We might say that this is true in sharing other’s loneliness, but what about physical suffering?
God, I hate it, even as I get older and experience it more and more. We could get really metaphysical here by attaching physical pain to revelation, but we do not have to start there. Rather, we can begin by putting into words what many have experienced, even as it makes little apparent sense: that through physical suffering, we also learn about love and begin to solve the fundamental problem of loneliness. It is simply true, and any reasoning must begin with the truth, no matter how unexpected.
Perhaps it can be boiled down to this: when we are healthy and fit, we feel as if we are beyond the bounds of nature, a world unto ourselves that does not have to pass through the cycle of life and death. When we are not, when we are ill and weak or in pain, we are brought back into the true cycle in which all of nature is involved. We then are forced to realize our shared vulnerability with all living things, and in this, like prisoners of war, we share a bond that is deeper than common friendship and cordiality. We come to share something more like the bond of comrades in arms, a bond that can allow us – can even demand us – to be willing to sacrifice ourselves for others.
This shared suffering is our reality, and the depth of our community is based on how open we are to this reality. If we were perfectly aware of our situation, we would naturally form a bond of love with humanity. Many already have this bond, although imperfect, with their family, and others with their tribe or nation, but to be truly aware is to have that bond with all of creation.
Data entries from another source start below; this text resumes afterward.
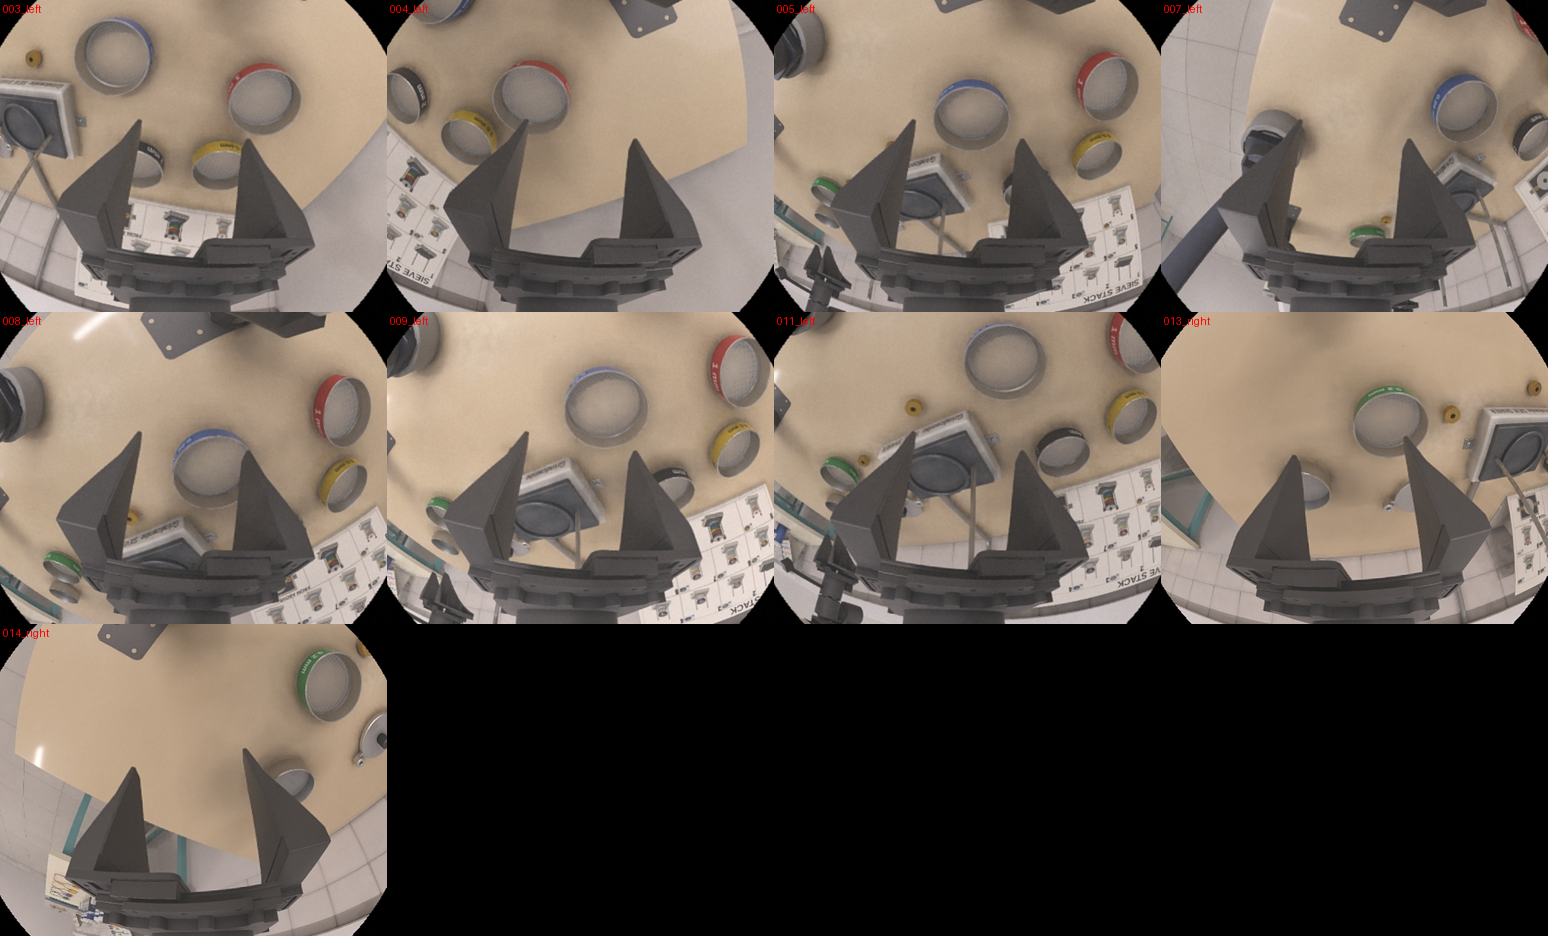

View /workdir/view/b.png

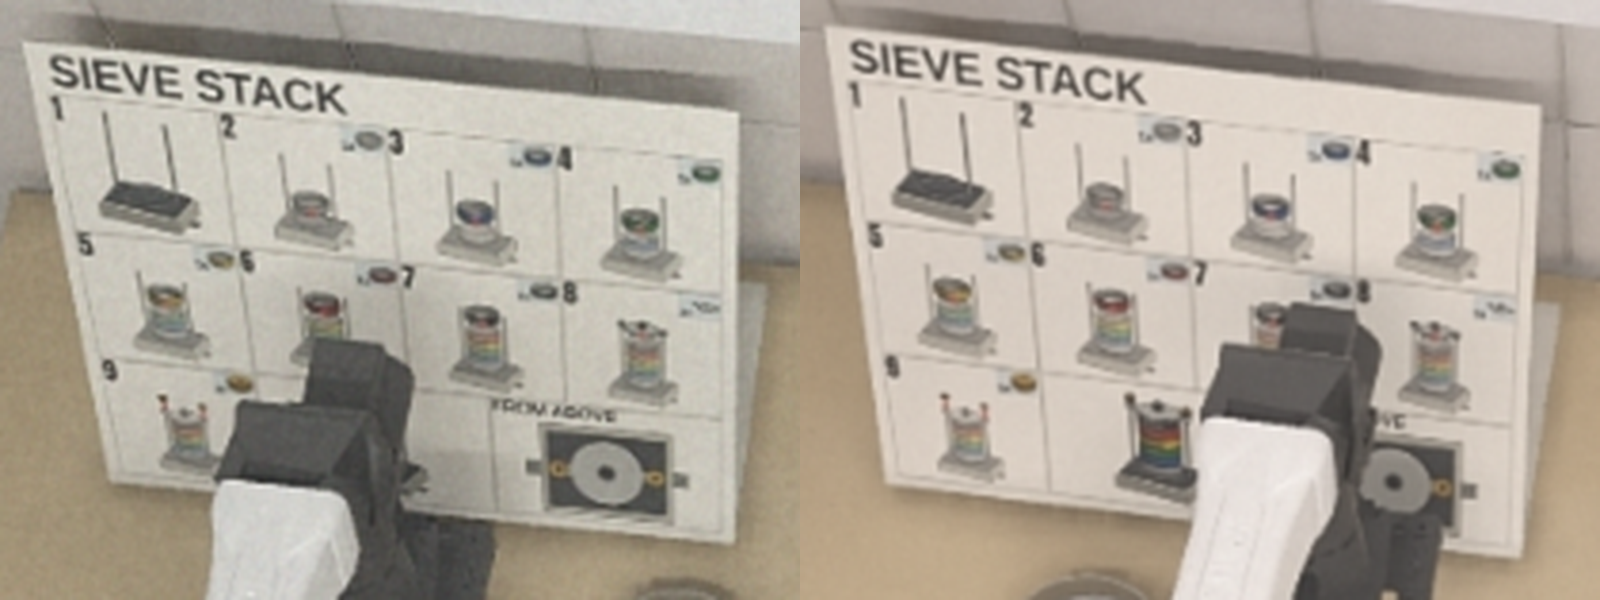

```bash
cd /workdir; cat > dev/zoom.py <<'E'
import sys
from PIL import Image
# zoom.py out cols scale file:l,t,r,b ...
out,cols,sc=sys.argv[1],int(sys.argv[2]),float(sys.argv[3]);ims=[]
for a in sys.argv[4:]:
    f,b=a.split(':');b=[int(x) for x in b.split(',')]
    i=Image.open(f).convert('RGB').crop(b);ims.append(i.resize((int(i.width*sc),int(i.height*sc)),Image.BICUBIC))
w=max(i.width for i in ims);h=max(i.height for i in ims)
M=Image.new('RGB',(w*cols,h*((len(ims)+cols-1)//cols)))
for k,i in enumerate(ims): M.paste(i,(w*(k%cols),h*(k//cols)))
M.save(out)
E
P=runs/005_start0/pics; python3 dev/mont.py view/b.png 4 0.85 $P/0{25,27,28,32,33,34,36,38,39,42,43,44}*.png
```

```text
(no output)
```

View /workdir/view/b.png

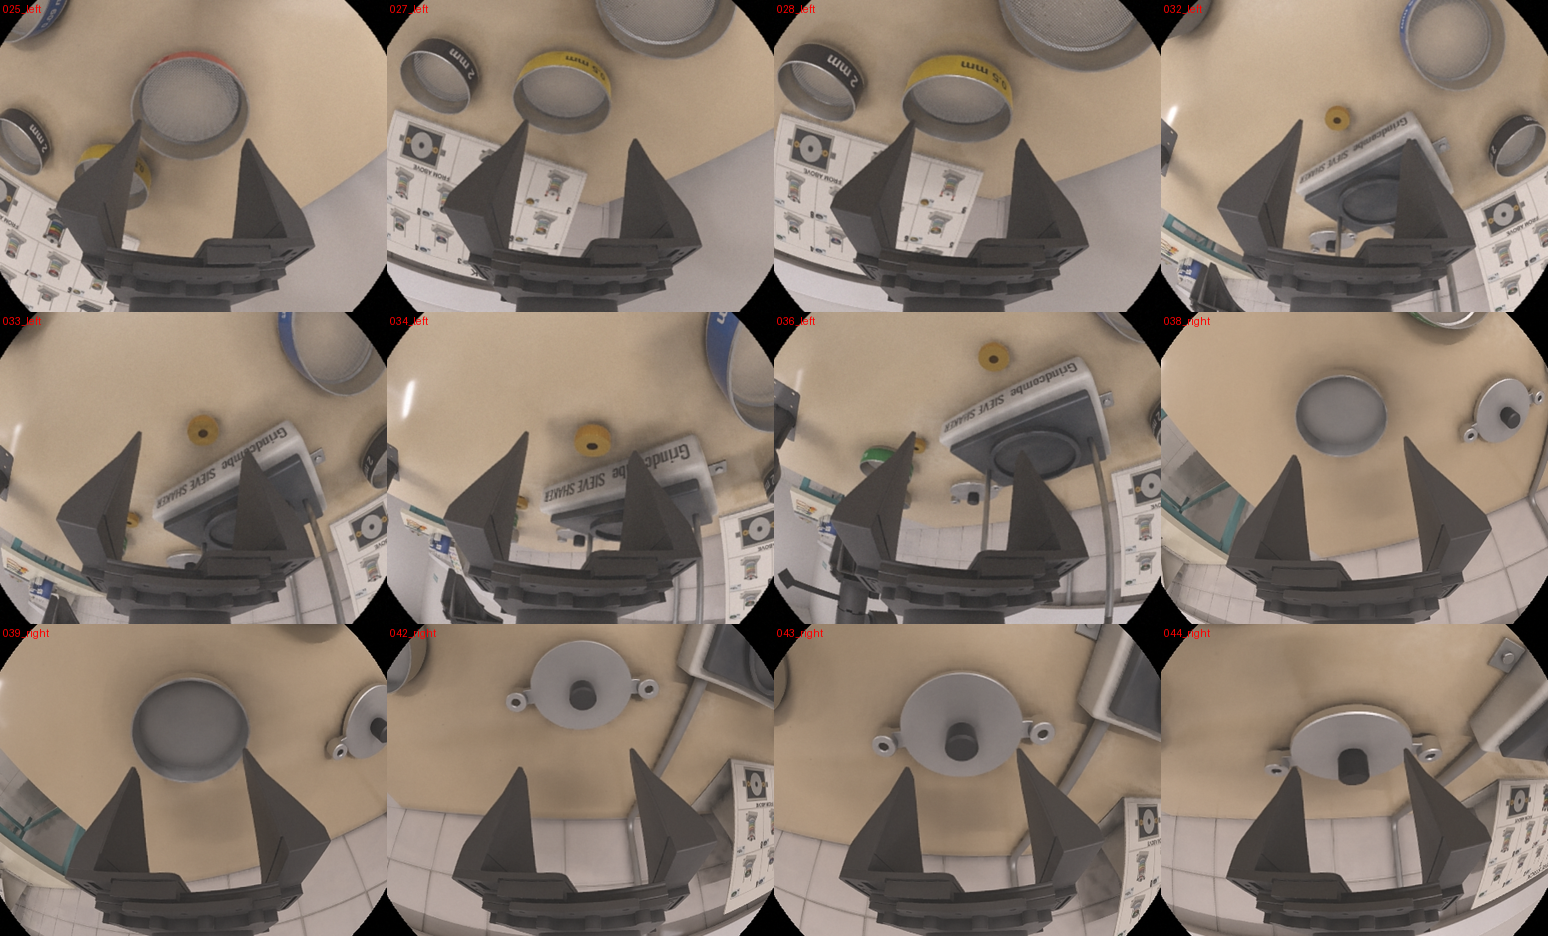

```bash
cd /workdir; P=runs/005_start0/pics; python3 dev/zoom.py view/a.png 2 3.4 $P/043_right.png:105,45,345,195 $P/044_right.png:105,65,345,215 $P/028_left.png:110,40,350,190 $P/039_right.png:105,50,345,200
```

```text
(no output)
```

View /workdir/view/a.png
It is what Christ has, and what all truly inspired spiritual leaders must have.
Still, we don’t have to be gurus to experience this depth. It can be given to anyone through grace, which is often delivered to us through suffering. My personal experiences probably have something to do with the diminished capacities and infirmities of age, but it doesn’t matter. The central mystery of the universe still resolves around the same premise: that it is all apiece and desiring that everything understands this in its own way. So it is that the eternal heavens must understand the weakness and suffering of the finite, just as we must understand, through our bond of weakness, our attachment to the eternal. It all seems so complicated, but it is not; rather, it is sublime, like the precise spiral of a sea shell.
This curve of the truth brings us around to the mystery of the sacrificial Christian God. In his eternal presence, he must fulfill the unity of his creation by experiencing finitude and pain. In this, he unites his eternal life and joy through his suffering with our suffering. And in his guise as a mortal, he insists that we unite with all humankind in sympathetic love so that we may realize eternal completeness, and in this, God’s eternal bliss.
It is so simple yet so difficult, as sleek and slippery as an eel. If we could put it onto a bumper sticker, we might just say that “It is better to have lost before we might love.”